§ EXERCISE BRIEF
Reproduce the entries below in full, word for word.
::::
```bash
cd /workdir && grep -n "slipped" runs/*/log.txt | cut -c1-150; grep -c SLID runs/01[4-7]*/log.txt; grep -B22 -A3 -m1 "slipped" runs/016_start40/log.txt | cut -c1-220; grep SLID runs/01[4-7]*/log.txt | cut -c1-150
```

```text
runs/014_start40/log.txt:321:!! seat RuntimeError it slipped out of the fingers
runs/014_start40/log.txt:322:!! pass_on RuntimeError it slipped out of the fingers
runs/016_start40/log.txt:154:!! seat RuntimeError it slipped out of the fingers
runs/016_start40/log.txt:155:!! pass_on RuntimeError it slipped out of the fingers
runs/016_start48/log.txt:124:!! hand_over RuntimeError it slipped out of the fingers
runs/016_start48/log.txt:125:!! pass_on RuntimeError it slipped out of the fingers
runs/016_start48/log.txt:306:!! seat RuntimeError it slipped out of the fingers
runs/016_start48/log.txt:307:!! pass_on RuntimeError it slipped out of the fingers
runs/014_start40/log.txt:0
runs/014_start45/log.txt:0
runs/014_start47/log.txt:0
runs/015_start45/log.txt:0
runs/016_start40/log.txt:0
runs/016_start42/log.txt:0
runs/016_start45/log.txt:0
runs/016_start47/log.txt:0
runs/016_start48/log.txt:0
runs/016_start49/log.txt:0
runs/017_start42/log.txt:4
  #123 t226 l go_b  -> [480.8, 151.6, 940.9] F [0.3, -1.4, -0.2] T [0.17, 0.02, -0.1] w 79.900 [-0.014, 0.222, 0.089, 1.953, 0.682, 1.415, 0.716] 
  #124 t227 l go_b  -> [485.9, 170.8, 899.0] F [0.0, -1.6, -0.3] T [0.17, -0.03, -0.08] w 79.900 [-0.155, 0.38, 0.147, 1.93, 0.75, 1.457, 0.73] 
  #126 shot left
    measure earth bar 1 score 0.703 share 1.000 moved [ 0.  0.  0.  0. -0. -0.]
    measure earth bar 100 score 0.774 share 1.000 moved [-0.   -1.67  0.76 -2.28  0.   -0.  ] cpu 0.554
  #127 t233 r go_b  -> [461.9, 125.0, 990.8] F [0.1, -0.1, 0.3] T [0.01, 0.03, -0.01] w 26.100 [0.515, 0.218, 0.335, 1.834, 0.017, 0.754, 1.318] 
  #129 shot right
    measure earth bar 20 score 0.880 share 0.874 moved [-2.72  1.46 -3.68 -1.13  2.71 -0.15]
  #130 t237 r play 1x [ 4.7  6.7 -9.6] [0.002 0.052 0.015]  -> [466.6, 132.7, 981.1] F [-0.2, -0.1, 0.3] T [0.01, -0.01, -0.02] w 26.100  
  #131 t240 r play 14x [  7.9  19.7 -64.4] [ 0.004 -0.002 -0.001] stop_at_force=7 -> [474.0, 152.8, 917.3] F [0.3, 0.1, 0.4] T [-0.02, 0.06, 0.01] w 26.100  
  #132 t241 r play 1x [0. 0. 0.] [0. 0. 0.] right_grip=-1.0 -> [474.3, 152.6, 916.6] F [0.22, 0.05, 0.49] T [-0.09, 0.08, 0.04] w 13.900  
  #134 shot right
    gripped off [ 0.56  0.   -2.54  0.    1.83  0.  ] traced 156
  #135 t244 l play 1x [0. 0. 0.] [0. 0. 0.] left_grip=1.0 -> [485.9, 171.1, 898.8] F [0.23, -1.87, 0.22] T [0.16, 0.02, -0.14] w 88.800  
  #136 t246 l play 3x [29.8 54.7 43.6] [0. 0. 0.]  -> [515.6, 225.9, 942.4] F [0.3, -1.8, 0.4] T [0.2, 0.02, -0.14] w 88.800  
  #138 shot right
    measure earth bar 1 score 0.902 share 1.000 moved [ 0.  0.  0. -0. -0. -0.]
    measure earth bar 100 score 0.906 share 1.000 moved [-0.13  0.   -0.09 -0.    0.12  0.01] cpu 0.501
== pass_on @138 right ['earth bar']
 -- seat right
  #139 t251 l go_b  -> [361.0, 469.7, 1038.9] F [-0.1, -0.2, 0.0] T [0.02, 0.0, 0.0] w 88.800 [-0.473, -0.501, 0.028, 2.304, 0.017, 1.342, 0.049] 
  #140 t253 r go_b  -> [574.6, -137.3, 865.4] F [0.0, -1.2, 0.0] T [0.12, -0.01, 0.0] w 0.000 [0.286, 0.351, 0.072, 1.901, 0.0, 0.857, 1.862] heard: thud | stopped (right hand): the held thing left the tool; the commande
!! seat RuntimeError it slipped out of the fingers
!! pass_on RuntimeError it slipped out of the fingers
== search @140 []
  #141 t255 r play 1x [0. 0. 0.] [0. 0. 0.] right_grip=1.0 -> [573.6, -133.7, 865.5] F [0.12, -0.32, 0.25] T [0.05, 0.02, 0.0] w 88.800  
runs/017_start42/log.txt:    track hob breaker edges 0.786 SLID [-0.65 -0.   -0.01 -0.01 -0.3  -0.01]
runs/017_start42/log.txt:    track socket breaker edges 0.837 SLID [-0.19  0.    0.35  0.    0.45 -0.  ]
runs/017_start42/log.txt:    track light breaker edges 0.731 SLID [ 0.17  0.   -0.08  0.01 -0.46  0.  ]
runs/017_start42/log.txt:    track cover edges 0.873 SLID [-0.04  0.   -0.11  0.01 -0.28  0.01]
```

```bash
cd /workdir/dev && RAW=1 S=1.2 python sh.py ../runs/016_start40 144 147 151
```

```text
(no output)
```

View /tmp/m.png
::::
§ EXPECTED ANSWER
```bash
cd /workdir && grep -n "slipped" runs/*/log.txt | cut -c1-150; grep -c SLID runs/01[4-7]*/log.txt; grep -B22 -A3 -m1 "slipped" runs/016_start40/log.txt | cut -c1-220; grep SLID runs/01[4-7]*/log.txt | cut -c1-150
```

```text
runs/014_start40/log.txt:321:!! seat RuntimeError it slipped out of the fingers
runs/014_start40/log.txt:322:!! pass_on RuntimeError it slipped out of the fingers
runs/016_start40/log.txt:154:!! seat RuntimeError it slipped out of the fingers
runs/016_start40/log.txt:155:!! pass_on RuntimeError it slipped out of the fingers
runs/016_start48/log.txt:124:!! hand_over RuntimeError it slipped out of the fingers
runs/016_start48/log.txt:125:!! pass_on RuntimeError it slipped out of the fingers
runs/016_start48/log.txt:306:!! seat RuntimeError it slipped out of the fingers
runs/016_start48/log.txt:307:!! pass_on RuntimeError it slipped out of the fingers
runs/014_start40/log.txt:0
runs/014_start45/log.txt:0
runs/014_start47/log.txt:0
runs/015_start45/log.txt:0
runs/016_start40/log.txt:0
runs/016_start42/log.txt:0
runs/016_start45/log.txt:0
runs/016_start47/log.txt:0
runs/016_start48/log.txt:0
runs/016_start49/log.txt:0
runs/017_start42/log.txt:4
  #123 t226 l go_b  -> [480.8, 151.6, 940.9] F [0.3, -1.4, -0.2] T [0.17, 0.02, -0.1] w 79.900 [-0.014, 0.222, 0.089, 1.953, 0.682, 1.415, 0.716] 
  #124 t227 l go_b  -> [485.9, 170.8, 899.0] F [0.0, -1.6, -0.3] T [0.17, -0.03, -0.08] w 79.900 [-0.155, 0.38, 0.147, 1.93, 0.75, 1.457, 0.73] 
  #126 shot left
    measure earth bar 1 score 0.703 share 1.000 moved [ 0.  0.  0.  0. -0. -0.]
    measure earth bar 100 score 0.774 share 1.000 moved [-0.   -1.67  0.76 -2.28  0.   -0.  ] cpu 0.554
  #127 t233 r go_b  -> [461.9, 125.0, 990.8] F [0.1, -0.1, 0.3] T [0.01, 0.03, -0.01] w 26.100 [0.515, 0.218, 0.335, 1.834, 0.017, 0.754, 1.318] 
  #129 shot right
    measure earth bar 20 score 0.880 share 0.874 moved [-2.72  1.46 -3.68 -1.13  2.71 -0.15]
  #130 t237 r play 1x [ 4.7  6.7 -9.6] [0.002 0.052 0.015]  -> [466.6, 132.7, 981.1] F [-0.2, -0.1, 0.3] T [0.01, -0.01, -0.02] w 26.100  
  #131 t240 r play 14x [  7.9  19.7 -64.4] [ 0.004 -0.002 -0.001] stop_at_force=7 -> [474.0, 152.8, 917.3] F [0.3, 0.1, 0.4] T [-0.02, 0.06, 0.01] w 26.100  
  #132 t241 r play 1x [0. 0. 0.] [0. 0. 0.] right_grip=-1.0 -> [474.3, 152.6, 916.6] F [0.22, 0.05, 0.49] T [-0.09, 0.08, 0.04] w 13.900  
  #134 shot right
    gripped off [ 0.56  0.   -2.54  0.    1.83  0.  ] traced 156
  #135 t244 l play 1x [0. 0. 0.] [0. 0. 0.] left_grip=1.0 -> [485.9, 171.1, 898.8] F [0.23, -1.87, 0.22] T [0.16, 0.02, -0.14] w 88.800  
  #136 t246 l play 3x [29.8 54.7 43.6] [0. 0. 0.]  -> [515.6, 225.9, 942.4] F [0.3, -1.8, 0.4] T [0.2, 0.02, -0.14] w 88.800  
  #138 shot right
    measure earth bar 1 score 0.902 share 1.000 moved [ 0.  0.  0. -0. -0. -0.]
    measure earth bar 100 score 0.906 share 1.000 moved [-0.13  0.   -0.09 -0.    0.12  0.01] cpu 0.501
== pass_on @138 right ['earth bar']
 -- seat right
  #139 t251 l go_b  -> [361.0, 469.7, 1038.9] F [-0.1, -0.2, 0.0] T [0.02, 0.0, 0.0] w 88.800 [-0.473, -0.501, 0.028, 2.304, 0.017, 1.342, 0.049] 
  #140 t253 r go_b  -> [574.6, -137.3, 865.4] F [0.0, -1.2, 0.0] T [0.12, -0.01, 0.0] w 0.000 [0.286, 0.351, 0.072, 1.901, 0.0, 0.857, 1.862] heard: thud | stopped (right hand): the held thing left the tool; the commande
!! seat RuntimeError it slipped out of the fingers
!! pass_on RuntimeError it slipped out of the fingers
== search @140 []
  #141 t255 r play 1x [0. 0. 0.] [0. 0. 0.] right_grip=1.0 -> [573.6, -133.7, 865.5] F [0.12, -0.32, 0.25] T [0.05, 0.02, 0.0] w 88.800  
runs/017_start42/log.txt:    track hob breaker edges 0.786 SLID [-0.65 -0.   -0.01 -0.01 -0.3  -0.01]
runs/017_start42/log.txt:    track socket breaker edges 0.837 SLID [-0.19  0.    0.35  0.    0.45 -0.  ]
runs/017_start42/log.txt:    track light breaker edges 0.731 SLID [ 0.17  0.   -0.08  0.01 -0.46  0.  ]
runs/017_start42/log.txt:    track cover edges 0.873 SLID [-0.04  0.   -0.11  0.01 -0.28  0.01]
```

```bash
cd /workdir/dev && RAW=1 S=1.2 python sh.py ../runs/016_start40 144 147 151
```

```text
(no output)
```

View /tmp/m.png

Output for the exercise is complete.